Feb. 20, 2006 issue - In America, there are always second acts. One of the most breathtaking was on display last week on Capitol Hill, where former FEMA director Michael Brown—the much-ridiculed goat of the federal government's sorry response to Hurricane Katrina—was magically resurrecting himself as a heroic whistle-blower. Testifying before a Senate committee, Brown declared that he had informed the White House and the Department of Homeland Security of a levee breech on the day of the storm and warned that "we were realizing our worst nightmare." He scoffed at statements by administration officials, including President George W. Bush, that they had been left in the dark by FEMA and only learned of the severe damage the day after the storm passed. "Baloney," Brown said.

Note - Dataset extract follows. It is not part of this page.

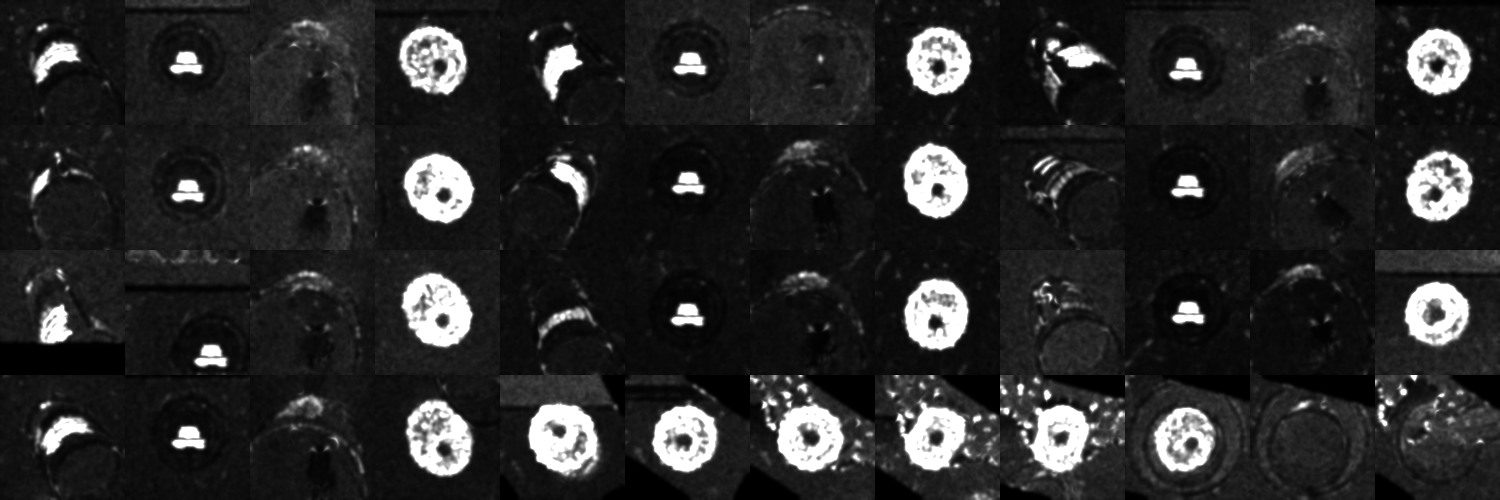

Katrina is the storm that just won't blow away. Local, state and federal officials are still blaming each other for failing to react to the hurricane when it hit and then failing to come up with a workable plan to rebuild New Orleans. Meanwhile, great swaths of the city lie wrecked and moldering. While the politicians have postured and dithered, New Orleanians who lost their homes in Katrina have been left in the lurch, caught in a long-running drama of raised—and dashed—hopes.

A happy ending is still possible. "I think this problem could be solved in 20 minutes," says Walter Isaacson, the president of the Aspen Institute and vice chairman of the Louisiana Recovery Authority. "It's low-hanging fruit and not that expensive." Isaacson, a New Orleans native and former Time Inc. editor appointed by Gov. Kathleen Blanco to the panel overseeing the state's recovery plans, estimates that $3 billion, plus about $5 billion already in the pipeline, will bail out the owners of the roughly 220,000 homes destroyed by Katrina. Given that Congress has already agreed to spend $85 billion on Katrina relief, the cost does not seem insurmountable. But first, the White House and Louisiana pols will have to overcome bitter partisan sniping and racially charged gamesmanship.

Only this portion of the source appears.